Actually, funny moment: while in emerg I was put in to a section of seven or nine beds in one room. All separated by curtains - but essentially we were all elbow to elbow. Somewhere around 2am the dude to my right started burping non-stop, and was doing it with gusto (having had extreme gas I understood his dilemna so I giggled to myself all while scolding myself for forgetting my earbuds). Then the dude to my left started non stop farting. Those farts that come out bold but toot along for another three or four seconds to give full satisfaction. Again I giggled. Throughout the cacophony the middle eastern family of ten inside the itty bitty little curtained space kept getting lectured for being noisy. Each time going quiet then building up steam. All in all, being on morphine would have been nice at that point, instead I asked for ear plugs and my first sleeping pills ever (they don't work for me btw).

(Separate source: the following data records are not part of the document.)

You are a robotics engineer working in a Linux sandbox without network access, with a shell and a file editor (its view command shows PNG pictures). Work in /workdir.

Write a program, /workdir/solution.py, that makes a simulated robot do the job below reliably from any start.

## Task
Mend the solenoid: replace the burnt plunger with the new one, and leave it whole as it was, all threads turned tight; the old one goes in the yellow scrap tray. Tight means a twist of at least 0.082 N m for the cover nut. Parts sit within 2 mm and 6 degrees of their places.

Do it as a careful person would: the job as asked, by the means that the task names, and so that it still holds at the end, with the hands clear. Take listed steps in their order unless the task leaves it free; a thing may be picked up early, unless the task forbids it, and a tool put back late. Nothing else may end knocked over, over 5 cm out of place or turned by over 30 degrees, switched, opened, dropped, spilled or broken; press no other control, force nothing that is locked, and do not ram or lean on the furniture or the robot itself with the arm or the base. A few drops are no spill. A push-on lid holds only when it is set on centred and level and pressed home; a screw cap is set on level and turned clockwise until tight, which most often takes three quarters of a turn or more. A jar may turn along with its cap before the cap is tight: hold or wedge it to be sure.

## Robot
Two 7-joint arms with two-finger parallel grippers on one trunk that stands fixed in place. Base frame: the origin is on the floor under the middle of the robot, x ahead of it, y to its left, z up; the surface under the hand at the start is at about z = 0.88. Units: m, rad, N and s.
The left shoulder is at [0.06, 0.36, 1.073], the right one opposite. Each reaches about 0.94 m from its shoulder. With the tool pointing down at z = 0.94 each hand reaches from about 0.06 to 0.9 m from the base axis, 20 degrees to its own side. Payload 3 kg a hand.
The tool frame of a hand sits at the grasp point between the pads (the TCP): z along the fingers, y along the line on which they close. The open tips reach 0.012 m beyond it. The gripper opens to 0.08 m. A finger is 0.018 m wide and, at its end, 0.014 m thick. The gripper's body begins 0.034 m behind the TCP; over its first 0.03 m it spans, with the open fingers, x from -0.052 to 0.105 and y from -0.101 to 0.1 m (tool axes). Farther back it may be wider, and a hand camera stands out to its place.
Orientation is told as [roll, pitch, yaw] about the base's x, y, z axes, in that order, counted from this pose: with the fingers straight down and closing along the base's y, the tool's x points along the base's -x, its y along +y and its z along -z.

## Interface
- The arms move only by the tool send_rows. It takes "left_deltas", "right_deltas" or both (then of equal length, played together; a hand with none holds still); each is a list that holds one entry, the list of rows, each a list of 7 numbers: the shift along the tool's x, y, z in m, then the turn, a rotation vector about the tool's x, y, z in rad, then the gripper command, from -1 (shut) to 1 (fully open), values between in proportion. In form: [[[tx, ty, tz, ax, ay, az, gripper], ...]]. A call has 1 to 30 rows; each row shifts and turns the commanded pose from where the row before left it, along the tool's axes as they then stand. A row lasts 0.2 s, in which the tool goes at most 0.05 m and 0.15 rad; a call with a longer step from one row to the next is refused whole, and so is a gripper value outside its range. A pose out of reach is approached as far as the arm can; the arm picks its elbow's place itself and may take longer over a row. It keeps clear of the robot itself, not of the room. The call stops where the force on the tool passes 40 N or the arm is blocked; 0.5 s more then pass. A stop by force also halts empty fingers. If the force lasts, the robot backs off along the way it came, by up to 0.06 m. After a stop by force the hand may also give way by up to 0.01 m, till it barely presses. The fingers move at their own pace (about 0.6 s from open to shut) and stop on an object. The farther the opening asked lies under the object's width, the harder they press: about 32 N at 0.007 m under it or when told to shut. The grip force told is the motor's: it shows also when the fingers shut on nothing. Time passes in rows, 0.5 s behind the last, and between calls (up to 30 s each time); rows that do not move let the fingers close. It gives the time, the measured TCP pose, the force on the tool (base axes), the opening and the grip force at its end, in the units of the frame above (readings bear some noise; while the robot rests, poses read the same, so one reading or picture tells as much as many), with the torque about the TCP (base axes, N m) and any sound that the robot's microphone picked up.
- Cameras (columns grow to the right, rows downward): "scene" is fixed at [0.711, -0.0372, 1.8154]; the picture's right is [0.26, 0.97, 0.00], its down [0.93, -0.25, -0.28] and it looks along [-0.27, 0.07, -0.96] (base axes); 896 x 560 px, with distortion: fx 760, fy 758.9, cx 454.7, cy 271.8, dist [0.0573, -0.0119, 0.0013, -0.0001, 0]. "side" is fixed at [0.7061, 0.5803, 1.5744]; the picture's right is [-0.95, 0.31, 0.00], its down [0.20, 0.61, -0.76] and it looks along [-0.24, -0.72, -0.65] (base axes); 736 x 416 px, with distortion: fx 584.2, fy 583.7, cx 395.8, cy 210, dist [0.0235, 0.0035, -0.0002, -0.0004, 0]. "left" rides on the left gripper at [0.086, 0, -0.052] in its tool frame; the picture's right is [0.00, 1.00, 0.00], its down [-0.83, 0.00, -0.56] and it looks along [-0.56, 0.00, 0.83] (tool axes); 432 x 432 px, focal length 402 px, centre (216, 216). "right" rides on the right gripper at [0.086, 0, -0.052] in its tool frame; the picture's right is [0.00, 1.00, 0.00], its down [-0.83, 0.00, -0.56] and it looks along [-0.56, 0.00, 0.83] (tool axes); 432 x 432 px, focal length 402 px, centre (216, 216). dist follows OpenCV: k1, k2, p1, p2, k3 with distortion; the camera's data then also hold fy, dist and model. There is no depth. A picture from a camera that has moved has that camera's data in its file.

It was then then I realized, after the husband started complaining, that the burper to my right was a woman. That set me off on a full laugh, and the perfect way to put my ear plugs in and try for a nap.
As it turns out I had a blood clot from the surgery and it was in my bile duct. Hence the abdominal pain, jaundice and dark urine. So off I went to surgery on the Monday to get a stent put into my bile duct.
The guy that said the future is in plastics has it nailed, I'm a veritable highway of plastic stents in my abdomen now.
As I type this now I feel much better, but I'm not going to lie. The pain and the amount of time I have spent on my back over the past two weeks have been very difficult.
My positive mental state has been taxed, pushed, kicked, prodded and challenged. I know it's a natural part of this process, but I can tell you with 100% certainty that it is new to me and I hate the feeling of not being able to see positive outcomes.
I'm better now, and I am writing this as though the darkest hour is in the history books. But I am also not naive to the realization that an hour not unlike this will be upon me again.
Now before you all start sending note of concern or positivity I need to you to realize how much I appreciate your love and support. But when shit is going sideways it is hard not to feel like this is a solo journey.
Damn, I didn't do a very good job of putting any sunshine into this post did I? I guess that's one of the trappings of my writing process. I just start writing and see what drips outta my fingers onto the keyboard.
How's this.
When I got out of the hospital Tracey and Terry Rock were planning a clandestine outing for me to the Alberta Beer Awards event at the Palace. My son Jack was my escort and away I went. It was a great night with the room full of all the amazing new brewers in the province and this was their celebration. At one point, as Jack and I were sitting by many of the Village team my partner Rob leaned over and said "remember the meeting where we decided to help start the Alberta Small Brewers Association" - it was at that moment that I sat back and looked at the crowd with a very proud sense of accomplishment. Of course we didn't start the association alone, and in that personal conversation it was not inferred. But was inferred was that we have had a significant part in building this community and industry and that makes me very proud. At this point in fighting a disease you spend a lot of time wondering about your legacy, this gave me a serious positive boost.
And then they announce the first ever Community Builder of the Year award and yup, as you guessed, I was the proud recipient.
I gave a speech, and it sucked, but only cause I was surprised and overwhelmed. All I could do was say how much I loved everyone...which I guess in the end was enough.
PS I also need to share that my good friend Lois Lockwood passed away last night after her own four year cancer adventure. So sorry to see her succumb, she was a gooder for sure. I need to figure out a way to honour her Beer Baron glass that sits on our shelf as she deserves a place of honour. You will be missed Lois.